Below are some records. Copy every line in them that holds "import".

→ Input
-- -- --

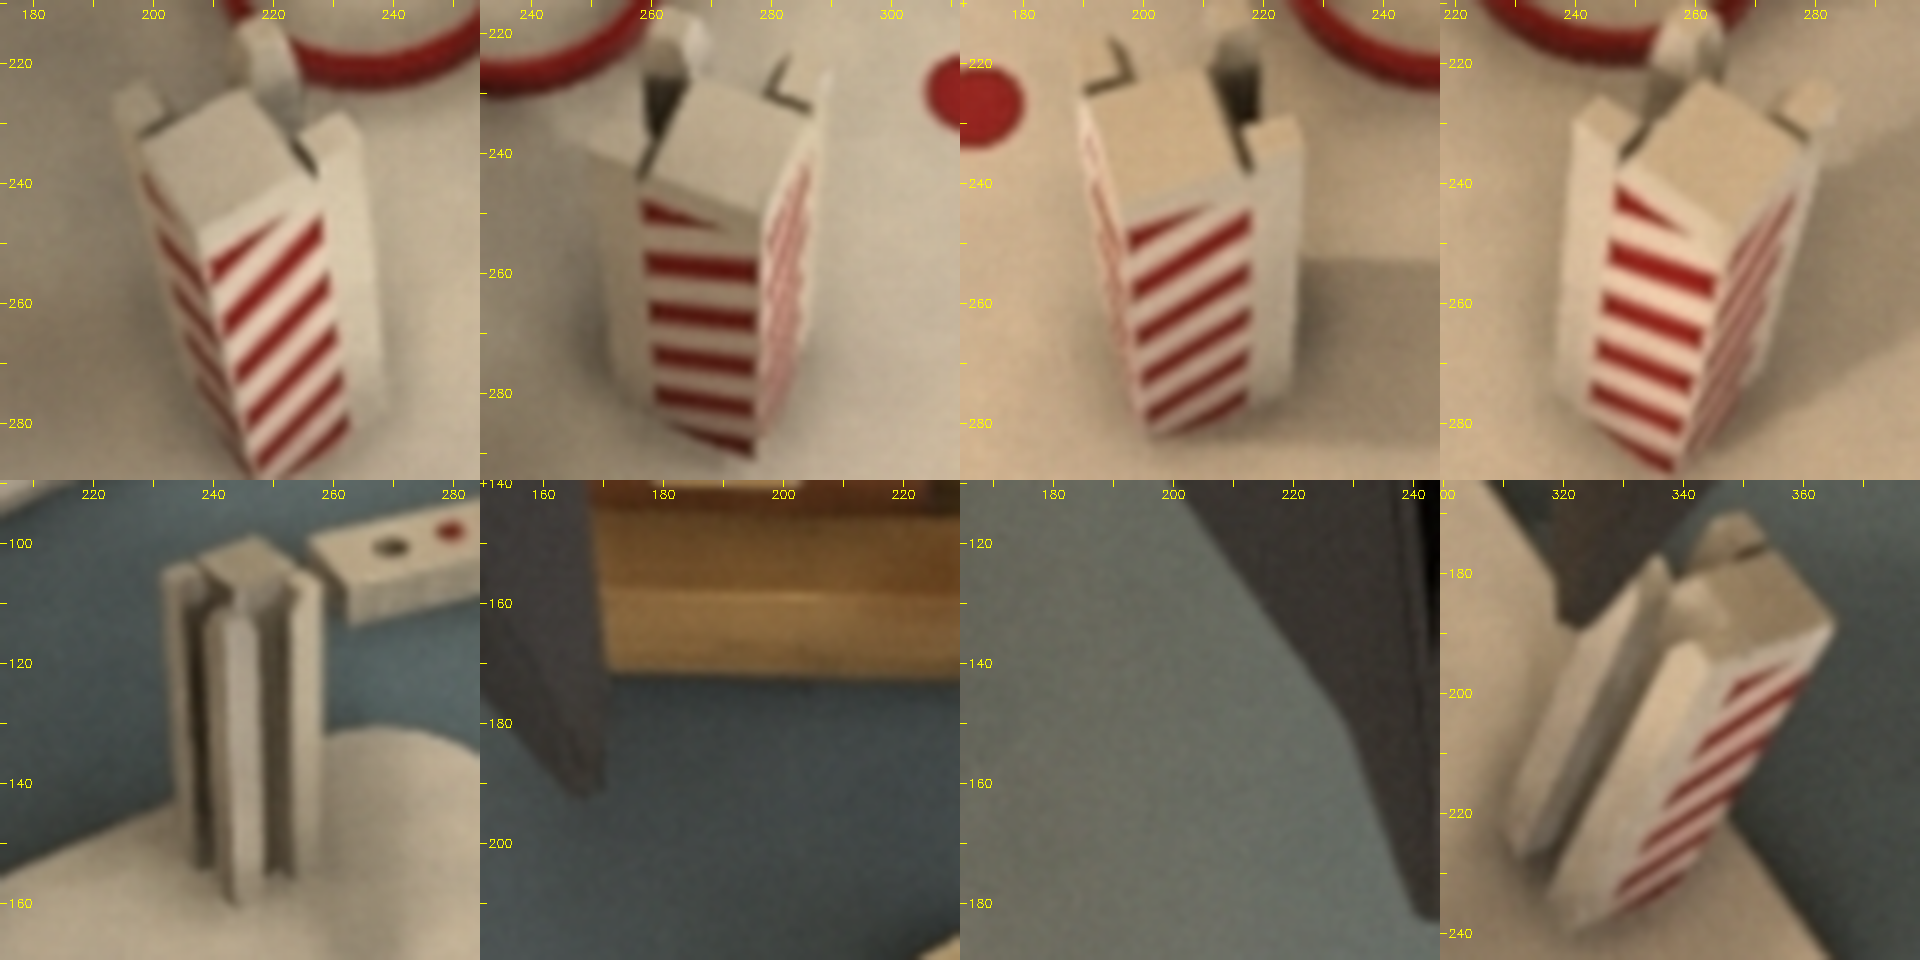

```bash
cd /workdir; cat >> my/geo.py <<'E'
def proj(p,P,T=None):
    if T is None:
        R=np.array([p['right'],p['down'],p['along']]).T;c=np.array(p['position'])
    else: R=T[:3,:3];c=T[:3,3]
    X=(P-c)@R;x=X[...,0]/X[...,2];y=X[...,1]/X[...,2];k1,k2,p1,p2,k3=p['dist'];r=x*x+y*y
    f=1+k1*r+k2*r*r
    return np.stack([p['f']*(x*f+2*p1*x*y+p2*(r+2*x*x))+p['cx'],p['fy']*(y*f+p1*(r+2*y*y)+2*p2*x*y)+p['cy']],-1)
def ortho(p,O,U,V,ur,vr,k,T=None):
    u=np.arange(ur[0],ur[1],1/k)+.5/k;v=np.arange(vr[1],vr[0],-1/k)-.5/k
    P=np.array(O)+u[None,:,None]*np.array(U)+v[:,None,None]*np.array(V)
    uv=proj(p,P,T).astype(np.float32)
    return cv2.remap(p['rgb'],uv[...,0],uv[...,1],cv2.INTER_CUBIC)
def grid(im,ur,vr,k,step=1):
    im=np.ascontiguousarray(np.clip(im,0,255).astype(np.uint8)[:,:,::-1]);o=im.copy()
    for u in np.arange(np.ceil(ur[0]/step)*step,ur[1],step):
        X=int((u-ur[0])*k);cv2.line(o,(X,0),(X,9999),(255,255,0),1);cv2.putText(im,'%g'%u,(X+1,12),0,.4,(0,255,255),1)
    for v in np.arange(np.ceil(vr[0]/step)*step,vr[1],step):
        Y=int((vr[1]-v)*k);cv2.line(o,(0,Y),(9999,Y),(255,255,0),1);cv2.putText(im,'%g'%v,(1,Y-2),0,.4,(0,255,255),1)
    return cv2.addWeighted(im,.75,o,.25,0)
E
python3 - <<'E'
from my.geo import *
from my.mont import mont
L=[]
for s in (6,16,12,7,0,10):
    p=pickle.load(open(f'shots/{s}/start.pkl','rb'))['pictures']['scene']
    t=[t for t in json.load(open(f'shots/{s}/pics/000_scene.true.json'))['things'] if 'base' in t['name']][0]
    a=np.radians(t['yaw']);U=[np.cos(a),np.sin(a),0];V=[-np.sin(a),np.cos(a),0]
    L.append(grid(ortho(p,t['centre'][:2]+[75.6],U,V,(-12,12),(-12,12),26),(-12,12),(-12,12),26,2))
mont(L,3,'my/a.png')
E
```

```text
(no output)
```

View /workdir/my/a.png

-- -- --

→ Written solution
from my.geo import *
from my.mont import mont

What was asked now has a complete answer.